EP2933059B1

EP2933059B1 - Air-tight switching device for use in a pneumatic tool

Info

Publication number: EP2933059B1
Application number: EP15160385.9A
Authority: EP
Inventors: Su San-Yih; LIN Da-Jay
Original assignee: Basso Industry Corp
Current assignee: Basso Industry Corp
Priority date: 2014-03-27
Filing date: 2015-03-23
Publication date: 2018-01-10
Anticipated expiration: 2035-03-23
Also published as: US20150275669A1; EP2933059A2; US9957798B2; EP2933059A3; TWI481484B; TW201536487A

Description

The disclosure relates to a switching device, and more particularly to an air-tight switching device for use in a pneumatic tool.
ReferringtoFig. 1, U.S. PatentNo. 5293747 discloses a conventional pneumatic tool 1 that includes a tool body 11, a pneumatic motor 12, a switching valve 13 and an operating bar 14. The tool body 11 is formed with an air inlet 111 and an air outlet 112. The pneumatic motor 12 is disposed in the tool body 11, and includes a cylinder 123 that defines an air chamber 120 and spaced-apart first and second flow channels 121, 122 communicating fluidly with the air chamber 120, and a rotor 124 that is disposed rotatably in the air chamber 120. The switching valve 13 is formed with a passage 131 and a notch 132, and is switchable between a first state where the passage 131 communicates fluidly the air inlet 111 and the first flow channel 121 and the notch 132 communicates fluidly the second flow channel 122 and the air outlet 112, and a second state where the passage 131 communicates fluidly the air inlet 111 and the second flow channel 122 and the notch 132 communicates fluidly the first flow channel 121 and the air outlet 112. The operating bar 14 is connected to the switching valve 13, extends outwardly from the tool body 11, and is operable to switch the switching valve between the first and second states such that the rotor 124 is rotatable in two opposite rotational directions.
During operation of the conventional pneumatic tool 1, the switching valve 13 needs to contact air-tightly the cylinder 123 by high air pressure of compressed air entering the tool body 11 via the air inlet 111 to ensure the work efficiency of the compressed air.

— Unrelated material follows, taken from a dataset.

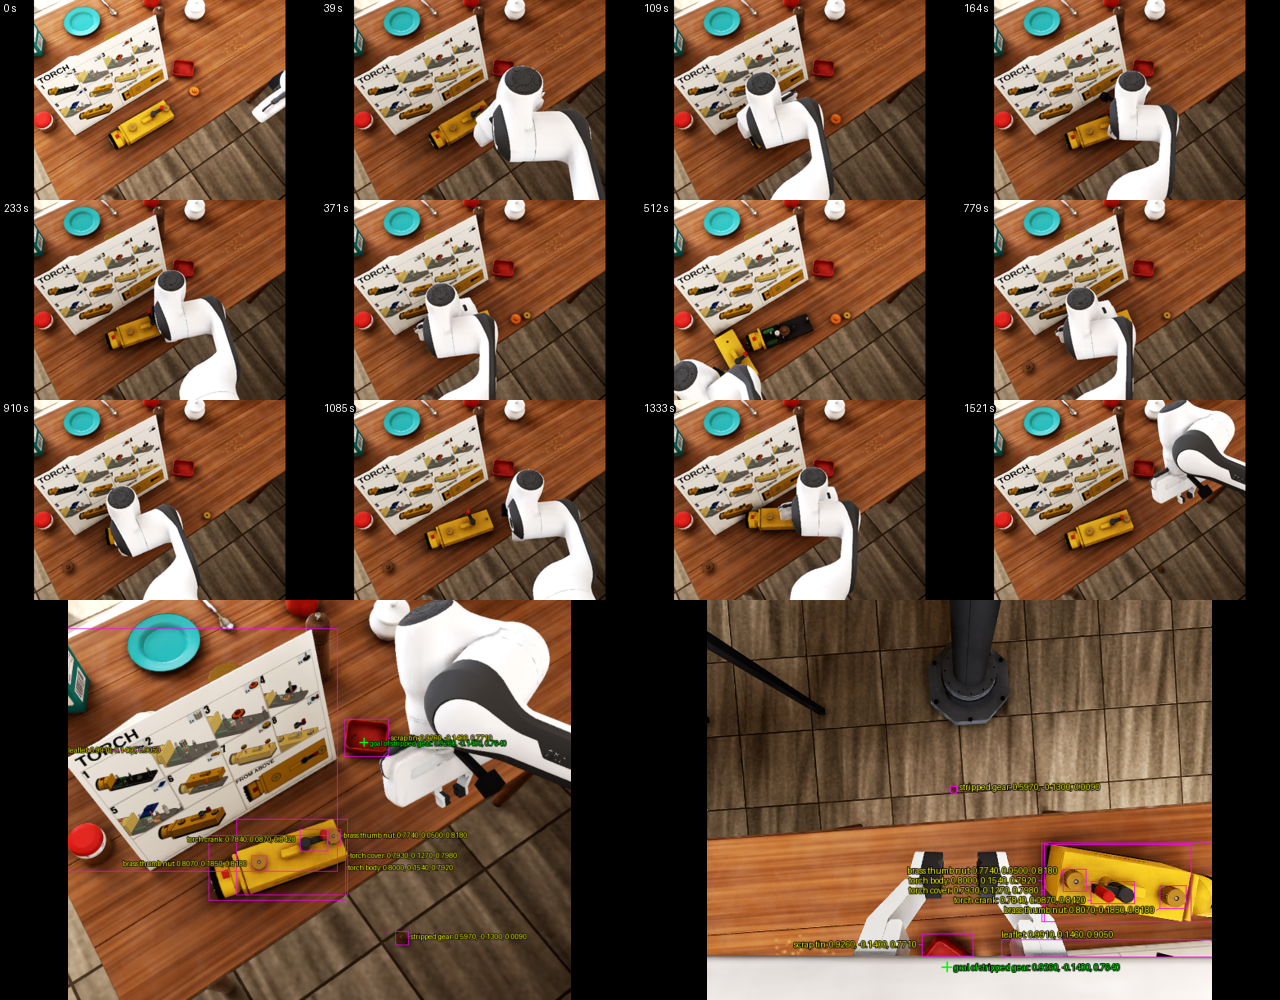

However, since the switching valve 13 is directly connected to the operating bar 14, the switching valve 13 may not be in air-tight contact with the cylinder 123 due to structural interference among the tool body 11, the operating bar 14 and the switching valve 13. Moreover, the switching valve 13 may be moved to generate a gap between the switching valve 13 and the cylinder 123 due to unintended operation or touch of the operating bar 14.
Taiwanese patent application number 201223713 discloses a pneumatic tool including a switch mechanism having connecting members which are movable with respect to each other via pin members, the pieces of the switch mechanism being resiliently biased by a spring.
Therefore, an object of the disclosure is to provide a pneumatic tool having a switching device that can overcome at least one of the aforesaid drawbacks associated with the prior art.
According to the disclosure, the pneumatic tool includes a tool body and a pneumatic motor. The tool body includes a handle portion that extends along an X axis, and a head portion that is connected to an end of the handle portion. The handle portion has an inlet flow path that extends along the X axis and that is formed through an opposite end of the handle portion for permitting compressed air to flow thereinto. The pneumatic motor is disposed in the head portion, and includes a cylinder that defines an air chamber, and first and second flow channels communicating fluidly with the air chamber, and a rotor that is disposed rotatably in the air chamber. The switching device includes a valve member, a connecting member and an operating unit. The valve member is disposed in the inlet flow path, is in contact with the cylinder, and has a valve body that defines an intermediate flow path therethrough. The valve member is rotatable relative to the tool body between a first position where the intermediate flow path communicates fluidly the inlet flow path and the first flow channel, and a second position where the intermediate flow path communicates fluidly the inlet flow path and the second flow channel, such that the rotor is rotatable in two opposite directions. The connecting member is disposed in the inlet flow path, and is coupled to an end of the valve member opposite to the pneumatic motor in a manner such that the connecting member drives the rotation of the valve member between the first and second positions and that an assembly of the valve member and the connecting member is flexible, so as to establish an air-tight seal between the valve member and the cylinder. The operating unit is mounted operably on the handle portion and coupled co-rotatably to the connecting member. A resilient member contacts the pneumatic motor, and has opposite ends abutting respectively against said valve member and said connecting member for biasing resiliently said valve member. The connecting member is adapted to be disposed rotatably in the inlet flow path, and is not movable along the X axis.
Other features and advantages of the disclosure will become apparent in the following detailed description of the embodiments with reference to the accompanying drawings, of which:

Fig. 1 is a partly sectional view of a conventional pneumatic tool of U.S. Patent No. 5293747 ;
Fig. 2 is an exploded perspective view of a pneumatic tool including a first embodiment of a switching device according to the disclosure;
Fig. 3 is an assembled perspective view of the pneumatic tool;
Fig. 4 is a sectional view of the pneumatic tool taken along line IV-IV in Fig. 3;
Fig. 5 is a sectional view of the pneumatic tool taken along line V-V in Fig. 3;
Fig. 6 is an enlarged fragmentary sectional view of the pneumatic tool; and
Fig. 7 is an enlarged fragmentary sectional view of a pneumatic tool including a second embodiment of the switching device according to the disclosure.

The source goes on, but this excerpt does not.